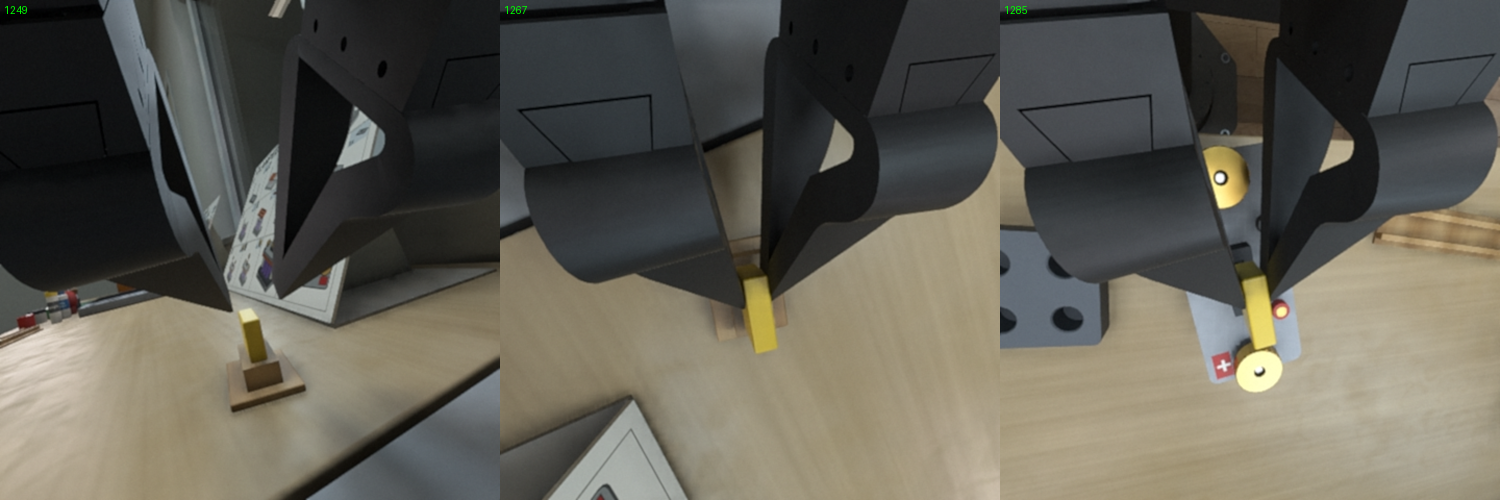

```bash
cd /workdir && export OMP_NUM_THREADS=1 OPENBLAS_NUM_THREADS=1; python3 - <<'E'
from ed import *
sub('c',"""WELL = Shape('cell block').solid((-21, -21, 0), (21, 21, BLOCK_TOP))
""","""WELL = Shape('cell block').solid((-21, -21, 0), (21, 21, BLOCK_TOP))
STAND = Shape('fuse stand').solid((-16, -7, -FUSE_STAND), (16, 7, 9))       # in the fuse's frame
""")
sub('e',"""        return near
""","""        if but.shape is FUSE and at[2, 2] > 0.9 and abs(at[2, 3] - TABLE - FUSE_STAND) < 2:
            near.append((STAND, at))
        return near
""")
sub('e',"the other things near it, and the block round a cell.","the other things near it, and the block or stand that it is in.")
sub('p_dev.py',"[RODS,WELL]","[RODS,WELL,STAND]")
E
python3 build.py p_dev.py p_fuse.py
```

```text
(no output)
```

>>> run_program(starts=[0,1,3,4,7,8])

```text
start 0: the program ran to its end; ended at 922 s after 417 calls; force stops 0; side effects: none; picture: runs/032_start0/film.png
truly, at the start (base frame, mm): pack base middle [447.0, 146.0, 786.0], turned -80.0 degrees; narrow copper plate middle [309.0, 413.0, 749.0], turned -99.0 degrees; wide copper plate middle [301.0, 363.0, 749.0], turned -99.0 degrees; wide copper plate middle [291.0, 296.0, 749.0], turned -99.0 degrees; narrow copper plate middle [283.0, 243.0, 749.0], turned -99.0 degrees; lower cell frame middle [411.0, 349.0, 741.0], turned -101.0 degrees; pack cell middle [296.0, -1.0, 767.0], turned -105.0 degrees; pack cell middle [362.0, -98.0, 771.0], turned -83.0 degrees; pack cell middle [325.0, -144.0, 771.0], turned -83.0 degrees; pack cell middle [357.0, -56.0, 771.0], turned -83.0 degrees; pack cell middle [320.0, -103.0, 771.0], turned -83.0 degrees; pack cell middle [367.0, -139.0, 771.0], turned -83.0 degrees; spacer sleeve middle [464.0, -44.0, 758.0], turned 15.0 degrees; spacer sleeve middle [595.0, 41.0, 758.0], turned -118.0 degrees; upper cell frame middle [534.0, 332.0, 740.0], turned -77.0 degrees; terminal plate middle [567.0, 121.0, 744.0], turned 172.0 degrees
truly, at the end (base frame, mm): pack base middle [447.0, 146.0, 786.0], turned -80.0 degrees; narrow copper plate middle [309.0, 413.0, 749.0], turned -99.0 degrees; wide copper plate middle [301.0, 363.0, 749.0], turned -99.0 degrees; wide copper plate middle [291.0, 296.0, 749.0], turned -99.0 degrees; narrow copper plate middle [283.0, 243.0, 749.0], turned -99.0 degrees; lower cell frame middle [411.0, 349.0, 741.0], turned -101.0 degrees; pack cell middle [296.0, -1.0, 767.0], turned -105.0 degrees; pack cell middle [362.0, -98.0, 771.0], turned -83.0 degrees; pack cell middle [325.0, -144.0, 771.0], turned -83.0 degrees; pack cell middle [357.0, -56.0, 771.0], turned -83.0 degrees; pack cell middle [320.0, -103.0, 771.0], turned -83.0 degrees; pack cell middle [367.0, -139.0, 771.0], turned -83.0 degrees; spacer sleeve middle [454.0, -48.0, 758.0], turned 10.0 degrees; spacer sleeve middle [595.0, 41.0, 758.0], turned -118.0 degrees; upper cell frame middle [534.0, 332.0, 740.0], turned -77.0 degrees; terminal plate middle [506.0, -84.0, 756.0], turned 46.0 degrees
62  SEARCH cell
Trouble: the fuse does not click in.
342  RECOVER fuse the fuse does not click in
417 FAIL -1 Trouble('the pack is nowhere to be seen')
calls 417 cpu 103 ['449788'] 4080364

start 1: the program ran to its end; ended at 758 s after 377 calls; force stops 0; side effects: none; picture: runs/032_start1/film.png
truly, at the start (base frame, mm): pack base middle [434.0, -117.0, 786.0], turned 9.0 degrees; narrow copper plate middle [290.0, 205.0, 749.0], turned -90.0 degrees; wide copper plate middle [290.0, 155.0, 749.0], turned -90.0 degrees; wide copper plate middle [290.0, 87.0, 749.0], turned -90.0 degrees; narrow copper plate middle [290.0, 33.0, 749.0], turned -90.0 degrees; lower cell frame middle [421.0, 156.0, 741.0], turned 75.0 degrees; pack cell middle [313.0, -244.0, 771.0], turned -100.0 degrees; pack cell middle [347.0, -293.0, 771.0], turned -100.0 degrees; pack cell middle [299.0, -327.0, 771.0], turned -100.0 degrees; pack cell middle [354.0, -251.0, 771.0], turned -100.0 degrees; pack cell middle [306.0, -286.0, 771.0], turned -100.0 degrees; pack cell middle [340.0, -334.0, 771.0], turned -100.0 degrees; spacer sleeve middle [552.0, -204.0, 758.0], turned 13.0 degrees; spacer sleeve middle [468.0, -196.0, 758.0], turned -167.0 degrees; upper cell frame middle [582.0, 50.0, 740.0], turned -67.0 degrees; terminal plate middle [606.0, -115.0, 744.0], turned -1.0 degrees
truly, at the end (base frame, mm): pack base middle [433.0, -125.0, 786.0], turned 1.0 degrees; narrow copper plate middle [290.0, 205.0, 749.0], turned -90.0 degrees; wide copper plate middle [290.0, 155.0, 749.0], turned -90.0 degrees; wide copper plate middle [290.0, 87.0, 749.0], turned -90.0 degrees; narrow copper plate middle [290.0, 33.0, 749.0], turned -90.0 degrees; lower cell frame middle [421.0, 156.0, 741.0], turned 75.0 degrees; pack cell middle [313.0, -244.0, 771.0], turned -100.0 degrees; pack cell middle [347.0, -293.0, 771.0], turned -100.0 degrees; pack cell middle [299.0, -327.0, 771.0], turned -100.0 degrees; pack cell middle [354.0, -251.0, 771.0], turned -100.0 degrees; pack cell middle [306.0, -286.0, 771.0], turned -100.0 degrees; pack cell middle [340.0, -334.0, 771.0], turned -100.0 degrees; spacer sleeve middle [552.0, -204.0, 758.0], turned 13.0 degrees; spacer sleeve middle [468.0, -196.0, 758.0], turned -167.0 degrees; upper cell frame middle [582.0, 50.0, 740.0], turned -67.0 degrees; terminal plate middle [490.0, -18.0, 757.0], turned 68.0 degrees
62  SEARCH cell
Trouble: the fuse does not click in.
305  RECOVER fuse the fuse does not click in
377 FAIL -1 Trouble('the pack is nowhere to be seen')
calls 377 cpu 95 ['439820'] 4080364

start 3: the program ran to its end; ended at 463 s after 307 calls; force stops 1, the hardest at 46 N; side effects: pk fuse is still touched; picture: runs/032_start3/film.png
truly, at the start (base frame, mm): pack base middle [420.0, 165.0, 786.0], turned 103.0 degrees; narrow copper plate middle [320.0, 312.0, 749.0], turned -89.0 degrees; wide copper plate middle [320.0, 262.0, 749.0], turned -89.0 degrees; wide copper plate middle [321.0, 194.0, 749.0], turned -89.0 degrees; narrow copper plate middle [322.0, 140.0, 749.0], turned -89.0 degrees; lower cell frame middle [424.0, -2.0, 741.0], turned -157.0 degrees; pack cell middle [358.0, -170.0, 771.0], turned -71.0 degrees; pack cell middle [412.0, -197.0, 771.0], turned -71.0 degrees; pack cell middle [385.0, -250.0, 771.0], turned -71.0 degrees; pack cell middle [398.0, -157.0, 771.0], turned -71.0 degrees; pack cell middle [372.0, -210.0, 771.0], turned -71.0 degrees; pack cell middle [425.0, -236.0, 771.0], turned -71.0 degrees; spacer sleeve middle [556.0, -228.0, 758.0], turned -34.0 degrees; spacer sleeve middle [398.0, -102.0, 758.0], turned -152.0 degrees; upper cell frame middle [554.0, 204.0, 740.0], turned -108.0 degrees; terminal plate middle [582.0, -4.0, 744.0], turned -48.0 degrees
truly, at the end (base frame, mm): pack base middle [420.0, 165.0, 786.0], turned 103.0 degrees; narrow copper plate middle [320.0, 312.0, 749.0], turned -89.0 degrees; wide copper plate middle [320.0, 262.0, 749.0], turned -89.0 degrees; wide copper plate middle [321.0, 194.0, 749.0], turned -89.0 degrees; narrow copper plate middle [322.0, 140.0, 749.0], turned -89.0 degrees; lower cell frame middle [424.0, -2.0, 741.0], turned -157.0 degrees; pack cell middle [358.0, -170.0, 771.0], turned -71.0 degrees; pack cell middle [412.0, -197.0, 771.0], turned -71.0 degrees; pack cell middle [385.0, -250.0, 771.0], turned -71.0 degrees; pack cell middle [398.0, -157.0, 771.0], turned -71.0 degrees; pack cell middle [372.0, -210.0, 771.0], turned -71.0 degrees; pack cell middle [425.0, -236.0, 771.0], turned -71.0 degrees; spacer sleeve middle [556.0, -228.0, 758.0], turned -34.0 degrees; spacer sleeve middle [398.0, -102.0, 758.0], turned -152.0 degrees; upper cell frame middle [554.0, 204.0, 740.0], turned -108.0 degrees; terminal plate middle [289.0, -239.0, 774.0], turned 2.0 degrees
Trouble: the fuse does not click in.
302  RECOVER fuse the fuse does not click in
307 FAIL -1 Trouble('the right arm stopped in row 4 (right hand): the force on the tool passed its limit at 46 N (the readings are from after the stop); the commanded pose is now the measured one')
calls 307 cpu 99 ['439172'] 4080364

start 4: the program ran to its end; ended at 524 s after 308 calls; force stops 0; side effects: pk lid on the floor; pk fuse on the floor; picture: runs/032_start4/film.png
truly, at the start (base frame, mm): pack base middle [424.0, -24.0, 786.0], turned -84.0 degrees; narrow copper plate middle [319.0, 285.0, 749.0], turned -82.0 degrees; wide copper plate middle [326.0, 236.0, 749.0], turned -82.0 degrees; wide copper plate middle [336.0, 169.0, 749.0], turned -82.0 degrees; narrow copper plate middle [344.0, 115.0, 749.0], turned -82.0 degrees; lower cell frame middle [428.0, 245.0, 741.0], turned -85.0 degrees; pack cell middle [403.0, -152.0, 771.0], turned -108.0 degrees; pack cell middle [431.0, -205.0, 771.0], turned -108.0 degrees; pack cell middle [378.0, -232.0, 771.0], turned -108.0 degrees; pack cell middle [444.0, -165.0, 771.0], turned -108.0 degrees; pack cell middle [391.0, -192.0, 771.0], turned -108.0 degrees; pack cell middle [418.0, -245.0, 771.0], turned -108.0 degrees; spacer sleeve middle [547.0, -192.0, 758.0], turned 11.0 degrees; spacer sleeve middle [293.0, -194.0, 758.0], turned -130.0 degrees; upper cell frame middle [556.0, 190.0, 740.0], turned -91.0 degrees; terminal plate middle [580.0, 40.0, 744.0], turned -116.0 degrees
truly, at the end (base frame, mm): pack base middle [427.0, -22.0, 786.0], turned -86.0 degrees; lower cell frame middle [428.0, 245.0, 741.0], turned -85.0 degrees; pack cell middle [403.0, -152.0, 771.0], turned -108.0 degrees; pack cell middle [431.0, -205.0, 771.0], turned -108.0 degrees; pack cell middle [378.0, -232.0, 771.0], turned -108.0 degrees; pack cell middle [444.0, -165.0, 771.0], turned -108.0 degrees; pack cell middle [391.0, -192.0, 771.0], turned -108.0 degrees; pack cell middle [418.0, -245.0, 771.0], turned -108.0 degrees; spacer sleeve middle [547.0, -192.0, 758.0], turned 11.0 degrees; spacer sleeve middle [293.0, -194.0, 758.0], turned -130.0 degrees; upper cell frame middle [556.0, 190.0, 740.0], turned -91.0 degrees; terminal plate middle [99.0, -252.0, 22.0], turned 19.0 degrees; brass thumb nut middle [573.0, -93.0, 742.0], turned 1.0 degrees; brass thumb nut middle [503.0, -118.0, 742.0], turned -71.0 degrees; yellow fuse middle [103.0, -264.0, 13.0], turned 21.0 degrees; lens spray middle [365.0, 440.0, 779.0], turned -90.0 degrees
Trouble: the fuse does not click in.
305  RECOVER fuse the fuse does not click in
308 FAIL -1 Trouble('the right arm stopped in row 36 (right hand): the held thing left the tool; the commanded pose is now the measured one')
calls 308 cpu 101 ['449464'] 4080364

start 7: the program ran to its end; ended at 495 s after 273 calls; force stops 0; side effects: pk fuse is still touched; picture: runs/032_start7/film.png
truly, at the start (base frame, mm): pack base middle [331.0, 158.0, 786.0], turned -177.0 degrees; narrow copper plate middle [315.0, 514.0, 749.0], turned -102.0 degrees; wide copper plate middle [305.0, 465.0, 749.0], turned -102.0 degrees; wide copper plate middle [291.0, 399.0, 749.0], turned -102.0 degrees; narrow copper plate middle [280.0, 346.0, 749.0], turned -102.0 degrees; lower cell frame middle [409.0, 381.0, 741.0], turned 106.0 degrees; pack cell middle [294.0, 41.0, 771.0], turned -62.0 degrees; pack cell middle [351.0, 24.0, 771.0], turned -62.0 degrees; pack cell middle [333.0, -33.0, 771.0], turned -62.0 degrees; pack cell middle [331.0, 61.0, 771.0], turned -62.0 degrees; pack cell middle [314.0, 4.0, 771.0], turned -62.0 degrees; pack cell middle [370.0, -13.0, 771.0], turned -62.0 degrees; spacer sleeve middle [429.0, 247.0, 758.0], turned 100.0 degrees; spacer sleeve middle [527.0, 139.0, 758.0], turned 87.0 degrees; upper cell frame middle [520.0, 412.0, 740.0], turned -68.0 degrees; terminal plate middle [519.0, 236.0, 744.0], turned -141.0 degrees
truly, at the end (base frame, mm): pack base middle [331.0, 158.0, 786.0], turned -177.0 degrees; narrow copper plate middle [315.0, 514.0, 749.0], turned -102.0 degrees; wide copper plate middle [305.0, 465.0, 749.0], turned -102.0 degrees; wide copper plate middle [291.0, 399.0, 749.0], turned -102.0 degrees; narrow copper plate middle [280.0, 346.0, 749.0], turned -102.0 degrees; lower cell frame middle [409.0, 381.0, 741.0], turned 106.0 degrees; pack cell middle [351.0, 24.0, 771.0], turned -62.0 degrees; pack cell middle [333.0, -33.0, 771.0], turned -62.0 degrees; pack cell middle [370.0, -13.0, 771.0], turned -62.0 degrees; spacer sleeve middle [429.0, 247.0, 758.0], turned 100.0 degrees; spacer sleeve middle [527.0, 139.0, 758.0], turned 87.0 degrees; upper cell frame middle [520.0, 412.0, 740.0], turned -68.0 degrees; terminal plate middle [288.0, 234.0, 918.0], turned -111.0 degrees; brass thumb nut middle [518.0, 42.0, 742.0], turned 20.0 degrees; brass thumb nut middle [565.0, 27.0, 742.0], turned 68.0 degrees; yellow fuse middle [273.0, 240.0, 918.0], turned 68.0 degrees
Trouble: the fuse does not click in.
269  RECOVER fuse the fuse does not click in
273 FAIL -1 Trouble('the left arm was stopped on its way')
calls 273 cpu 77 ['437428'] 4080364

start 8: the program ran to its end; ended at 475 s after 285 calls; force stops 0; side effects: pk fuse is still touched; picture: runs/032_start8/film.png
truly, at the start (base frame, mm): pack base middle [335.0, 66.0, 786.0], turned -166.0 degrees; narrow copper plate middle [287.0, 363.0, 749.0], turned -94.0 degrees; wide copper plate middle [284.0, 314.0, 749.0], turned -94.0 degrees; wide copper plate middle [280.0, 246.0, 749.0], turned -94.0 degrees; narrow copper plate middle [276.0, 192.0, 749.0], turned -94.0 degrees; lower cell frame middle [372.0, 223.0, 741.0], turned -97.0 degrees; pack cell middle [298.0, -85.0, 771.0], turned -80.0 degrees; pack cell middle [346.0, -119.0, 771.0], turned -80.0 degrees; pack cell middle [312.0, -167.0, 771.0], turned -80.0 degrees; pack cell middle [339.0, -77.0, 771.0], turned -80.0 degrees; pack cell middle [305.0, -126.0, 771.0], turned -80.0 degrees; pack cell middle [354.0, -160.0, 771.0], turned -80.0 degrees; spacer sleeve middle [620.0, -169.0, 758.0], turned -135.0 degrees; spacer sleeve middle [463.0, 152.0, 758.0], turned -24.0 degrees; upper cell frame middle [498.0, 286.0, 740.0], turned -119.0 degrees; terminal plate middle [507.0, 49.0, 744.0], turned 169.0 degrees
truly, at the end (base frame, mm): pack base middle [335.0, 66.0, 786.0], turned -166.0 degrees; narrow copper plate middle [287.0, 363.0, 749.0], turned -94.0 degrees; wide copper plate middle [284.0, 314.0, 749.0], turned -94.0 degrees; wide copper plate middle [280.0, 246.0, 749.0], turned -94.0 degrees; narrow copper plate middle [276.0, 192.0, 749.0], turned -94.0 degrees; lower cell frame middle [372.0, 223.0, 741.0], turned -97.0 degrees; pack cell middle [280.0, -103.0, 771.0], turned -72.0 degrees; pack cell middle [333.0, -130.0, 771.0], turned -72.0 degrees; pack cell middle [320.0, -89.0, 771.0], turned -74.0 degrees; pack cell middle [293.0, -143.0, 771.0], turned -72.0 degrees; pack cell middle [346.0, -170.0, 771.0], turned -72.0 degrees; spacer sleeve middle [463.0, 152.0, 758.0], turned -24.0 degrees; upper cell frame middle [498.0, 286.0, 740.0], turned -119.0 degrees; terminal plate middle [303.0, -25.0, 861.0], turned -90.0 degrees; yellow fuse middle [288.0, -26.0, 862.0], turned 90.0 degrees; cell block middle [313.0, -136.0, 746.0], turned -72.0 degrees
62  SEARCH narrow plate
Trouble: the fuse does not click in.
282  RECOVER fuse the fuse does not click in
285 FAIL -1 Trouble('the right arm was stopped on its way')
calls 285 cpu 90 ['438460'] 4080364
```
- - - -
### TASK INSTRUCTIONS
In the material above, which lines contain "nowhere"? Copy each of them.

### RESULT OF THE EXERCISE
417 FAIL -1 Trouble('the pack is nowhere to be seen')
377 FAIL -1 Trouble('the pack is nowhere to be seen')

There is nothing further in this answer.